Il s’agit donc plutôt, pour Montesquieu, de mettre en place un monde idéal, où les « peuples injustes » seraient irrémédiablement perdants face à « la vertu » qui dote l’homme d’une générosité et d’un courage sans mesure. On remarque qu’ici cette « vertu » n’est pas ici liée à un système politique nettement détaillé, ni à des lois, mais à la religion : « nous sommes justes et nous craignons les dieux », « nous jurons, par ce qu’il y a de plus sacré ». Cela fait de la victoire une sorte de récompense que la Providence accorderait aux peuples justes : le « nombre » des ennemis n’entre pas dans la balance… , l’adversaire va « fuir ». La phrase finale souligne ce triomphe quasi miraculeux avec un « et » qui marque la conséquence : « et ils cédèrent à la vertu des Troglodytes, même sans en être touchés ». 

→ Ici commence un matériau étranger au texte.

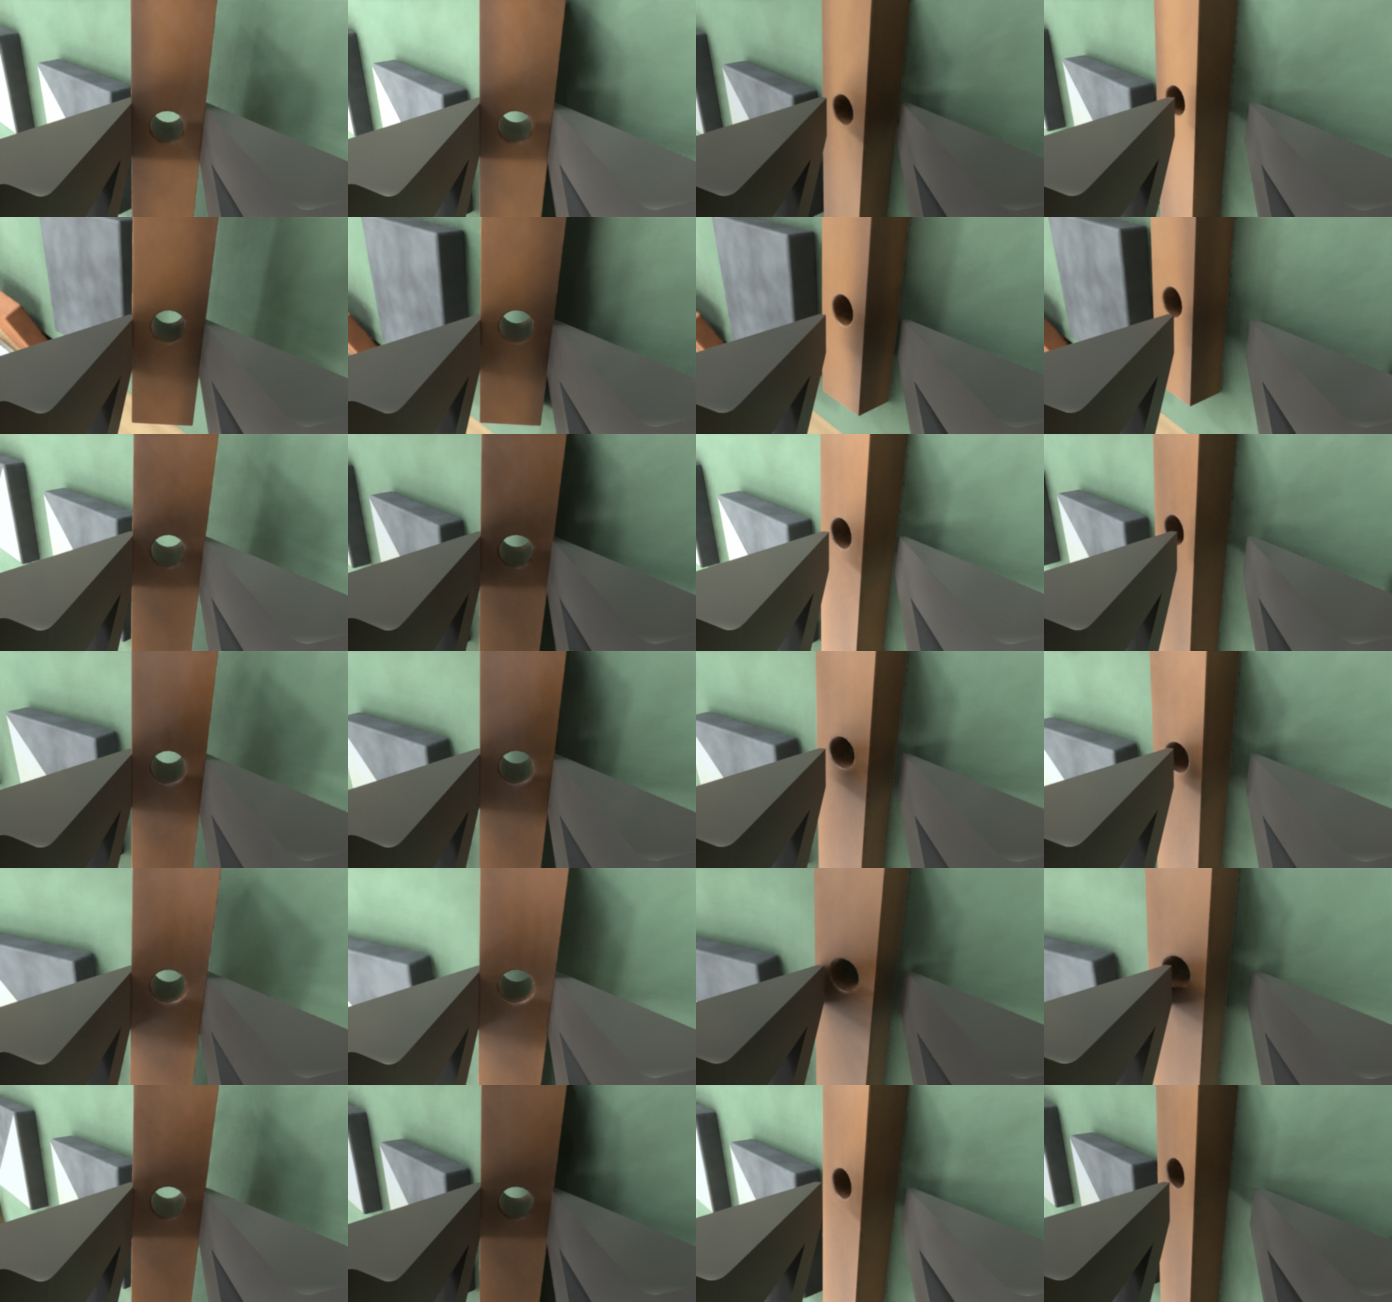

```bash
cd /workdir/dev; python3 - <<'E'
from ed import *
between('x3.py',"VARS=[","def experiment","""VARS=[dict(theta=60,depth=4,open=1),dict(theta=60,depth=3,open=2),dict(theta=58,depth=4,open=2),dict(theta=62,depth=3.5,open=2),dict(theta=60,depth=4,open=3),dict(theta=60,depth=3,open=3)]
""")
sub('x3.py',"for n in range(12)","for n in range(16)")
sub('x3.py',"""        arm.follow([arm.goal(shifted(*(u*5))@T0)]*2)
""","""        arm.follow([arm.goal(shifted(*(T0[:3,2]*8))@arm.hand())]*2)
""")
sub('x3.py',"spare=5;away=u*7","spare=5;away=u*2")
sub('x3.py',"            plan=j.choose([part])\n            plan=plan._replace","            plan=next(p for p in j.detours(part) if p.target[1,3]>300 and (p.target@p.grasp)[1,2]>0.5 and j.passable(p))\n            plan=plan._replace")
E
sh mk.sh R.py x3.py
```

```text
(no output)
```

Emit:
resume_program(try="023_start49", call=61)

=== On est bien dans un monde idéal et utopique. 

CONCLUSION

La vision de la guerre que donne ce texte est celle d’un juriste, puisque Montesquieu semble ici distinguer la guerre « injuste », qui serait la guerre offensive, d’une guerre « juste » qui, elle serait défensive, et n’interviendrait qu’après avoir épuisé toutes les possibilités dipomatiques. N’oublions pas que le règne de Louis XIV s’était terminé avec de nombreuses guerres, et que la Régence avait elle-même commencé avec la fin de la guerre de succession d’Espagne, puis, à partir de 1718, avec la guerre dite « de la Quadruple Alliance », en Italie, entre l’Espagne d’un côté, et une coalition de la France, du Royaume Uni, des Provinces Unies (la Hollande) et de l’Autriche, autant de guerres de conquêtes de territoires… auxquelles le lecteur de ce temps peut penser, même si le texte est daté fictivement de 1711. 

Néanmoins ce texte présente un caractère abstrait : on ne voit pas vraiment les combats, ni les souffrances causées par la guerre. Il s’agit davantage pour Montesquieu de proposer une réflexion morale sur la guerre sous la forme d’un récit, c’est-à-dire d’utiliser l’apologue, pour ne pas lasser son lecteur. Mais son pacifisme ressort tout de même.